The Everyday Work of Gut Lining Cells
The inner surface of the intestine is lined with enterocytes, cells that make up most of the gut’s barrier. These cells are not all alike. Those deep in the folds focus on defense, making antimicrobial substances, while those nearer the surface specialize in absorbing sugars, fats, vitamins, and other nutrients. Together they create a “zoned” assembly line that keeps the body both nourished and protected. The authors set out to understand how VRAC, a volume-sensing ion channel in these cells, contributes to this division of labor, especially during inflammation.
What Happens When the Gate Fails
To probe VRAC’s role, the researchers engineered mice that lacked its key component, LRRC8A, only in intestinal lining cells. Under normal conditions these animals looked healthy. But when exposed to chemicals that mimic colitis or drive colon cancer, they lost more weight, had shorter, more damaged colons, and developed more tumors than their normal littermates. Their gut barriers leaked, tight junctions between cells were disrupted, and genes linked to inflammation and antimicrobial defenses surged, while genes for nutrient and fat transport dropped. Removing VRAC from immune cells did not produce the same effects, pinpointing the intestinal lining as the critical site.
Shifting from Feeding to Fighting
Single-cell analyses and miniature “gut-in-a-dish” organoids revealed what was happening inside the tissue. Without VRAC, enterocytes failed to mature properly along the crypt-to-surface axis. Cells associated with nutrient uptake, especially at the surface, were depleted, while defense-oriented cells at the base expanded. This rewiring hurt nutrient handling: organoids from VRAC-deficient mice absorbed less lipid and glucose. A central casualty of this shift was vitamin A processing.
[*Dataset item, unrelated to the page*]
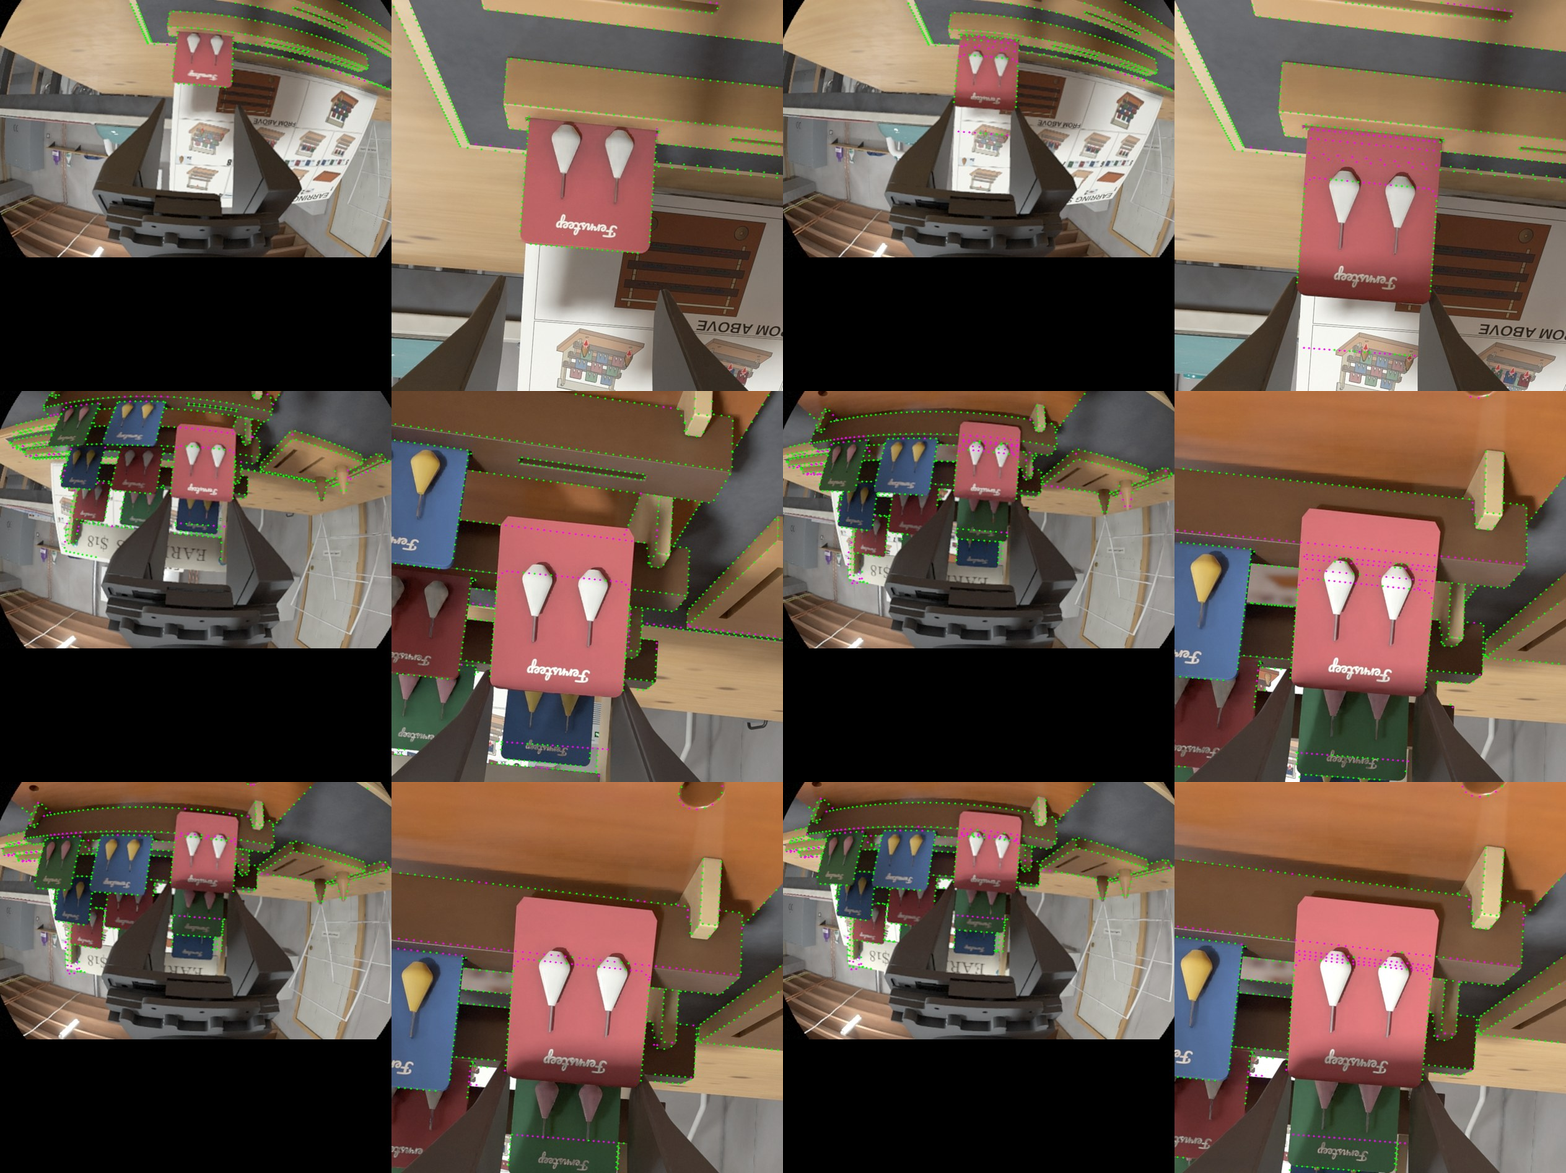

Enzymes that convert dietary vitamin A into retinoic acid—a signaling molecule that supports enterocyte identity, tissue repair, and immune balance—were sharply reduced, and overall retinoic dehydrogenase activity fell.

Vitamin A Signals and Friendly Microbes to the Rescue
Because retinoic acid emerged as a key pathway, the team tested whether restoring it could counteract the damage. Giving mice all-trans retinoic acid before colitis reduced weight loss and colon injury, revived vitamin A–processing enzymes, and improved the presence of mature nutrient-absorbing enterocytes. It also restored helpful immune cells that produce IL-17 and IL-22, molecules crucial for repairing the gut lining. At the same time, loss of VRAC altered the microbiota: diversity fell, and beneficial Lactobacillus species declined. These microbial changes proved important; equalizing microbes by co-housing mice or wiping them out with antibiotics erased much of the difference between normal and VRAC-deficient animals. Transplanting stool from VRAC-deficient mice into healthy recipients made colitis worse, while supplementing specific Lactobacillus strains boosted vitamin A metabolism, normalized antimicrobial peptide levels, and revived protective immune cells.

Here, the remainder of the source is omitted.